- CBE FRS
- Born: 17 May 1929
- Died: 6 September 2016 (aged 87)
- Citizenship: British
- Education: DSc (1969)
- Alma mater: University of Manchester (1947-1950) and University of Cambridge (1950-1953)
- Scientific career
- Fields: Physics
- Workplaces: Jesus College, Oxford, Imperial College, London
- Thesis: Some Experiments on Thermal Convection in a Rotating Liquid (1953)
- Doctoral advisor: Keith Runcorn

= Raymond Hide =

British physicist

Raymond Hide (17 May 1929 – 6 September 2016) was a British physicist, who was a professor of physics at the University of Oxford and, since 2000, senior research investigator at Imperial College, London.

==Education ==
Hide was educated at Percy Jackson Grammar School, near Doncaster, South Yorkshire and the University of Manchester, where he obtained a first-class degree in physics in 1950. He then went to Gonville and Caius College, Cambridge and studied for a PhD in the Geophysics Department, he was awarded a doctorate in 1953.

== Career ==
After research at the University of Chicago, he was a senior research fellow at the Atomic Energy Research Establishment at Harwell, Oxfordshire from 1954 to 1957. He was a lecturer in physics at King's College, Newcastle from 1957 to 1961, before becoming professor of geophysics and physics at the Massachusetts Institute of Technology (1961 to 1967). He was then head of the Geophysical Fluid Dynamics Lab at the Met Office (1967 to 1990). He won the Chree medal and prize in 1975. He was appointed a fellow of Jesus College, Oxford in 1983, holding his fellowship until 1996; he was then appointed an honorary fellow in 1997. Between 1984 and 1990, he was the professor of astronomy at Gresham College, based central London. He was director of the Robert Hooke Institute and a visiting professor in the Department of Physics at the University of Oxford from 1990 to 1992.

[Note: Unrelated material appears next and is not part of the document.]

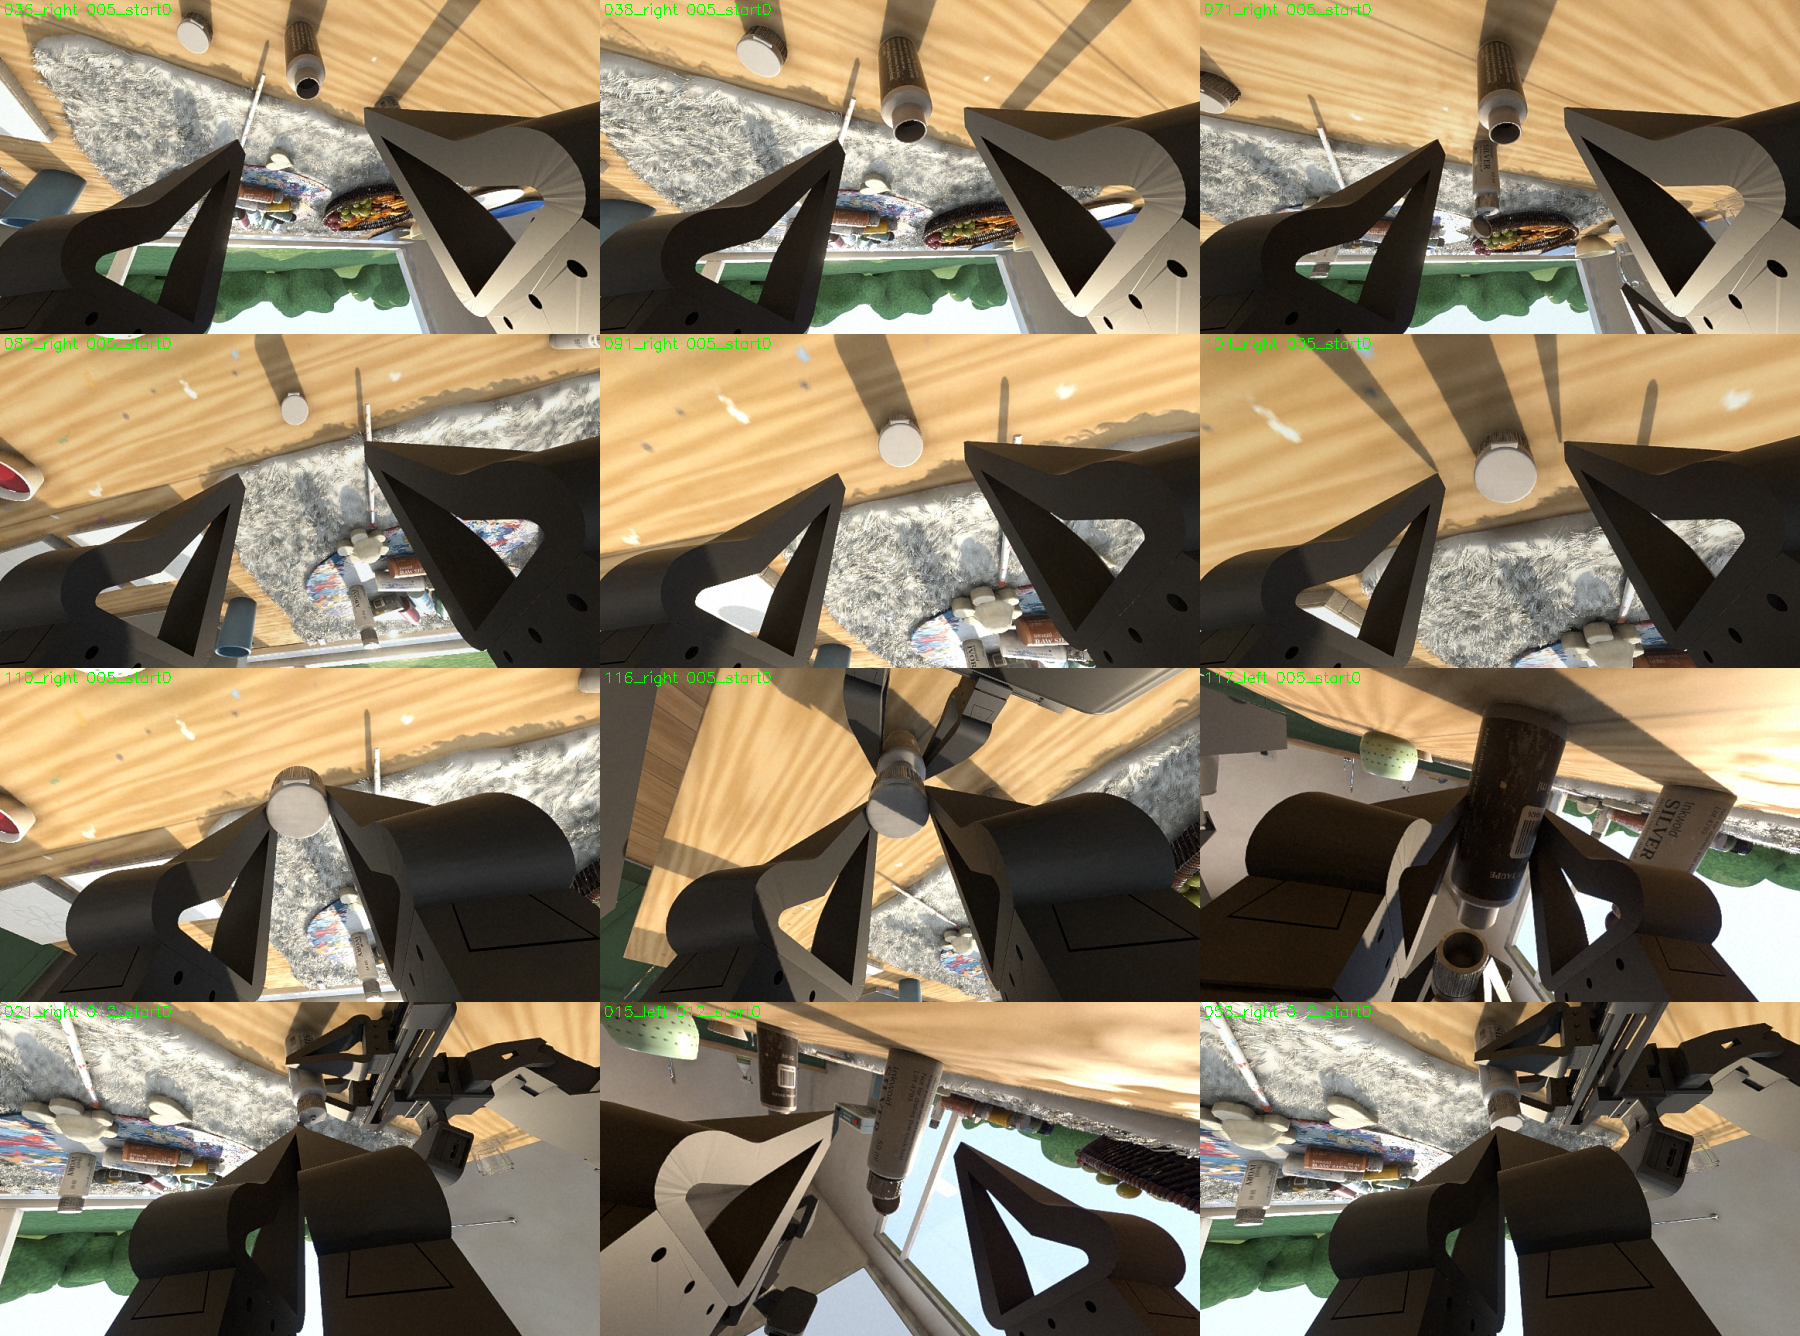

His research covered geophysics (geomagnetism, meteorology, geodesy, oceanography), planetary physics, geophysical fluid mechanics, including magnetohydrodynamics (MHD), and nonlinear systems. His work on the hydrodynamics and MHD of spinning fluids defined flow phenomena in atmospheres and oceans and the interiors of planetary bodies.

Hide was elected a fellow of the American Academy of Arts and Sciences in 1964 and a fellow of the Royal Society in 1971. He was awarded the Fernand Holweck Medal and Prize in 1982, the Gold Medal of the Royal Astronomical Society for geophysics in 1989, the William Bowie Medal by the American Geophysical Union in 1997, the Royal Society's Hughes Medal in 1998, Lewis Fry Richardson Medal by the European Geosciences Union in 1999 and the Royal Meteorological Society's Symons Gold Medal in 2002.

He was appointed CBE in 1990. He served as president of the Royal Meteorological Society from 1974 to 1976 and was a member of the Pontifical Academy of Sciences, having been appointed by Pope John Paul II in 1996.

In 2000 he became senior research investigator, at the Department of Mathematics, Imperial College London. He died on 6 September 2016 at the age of 87.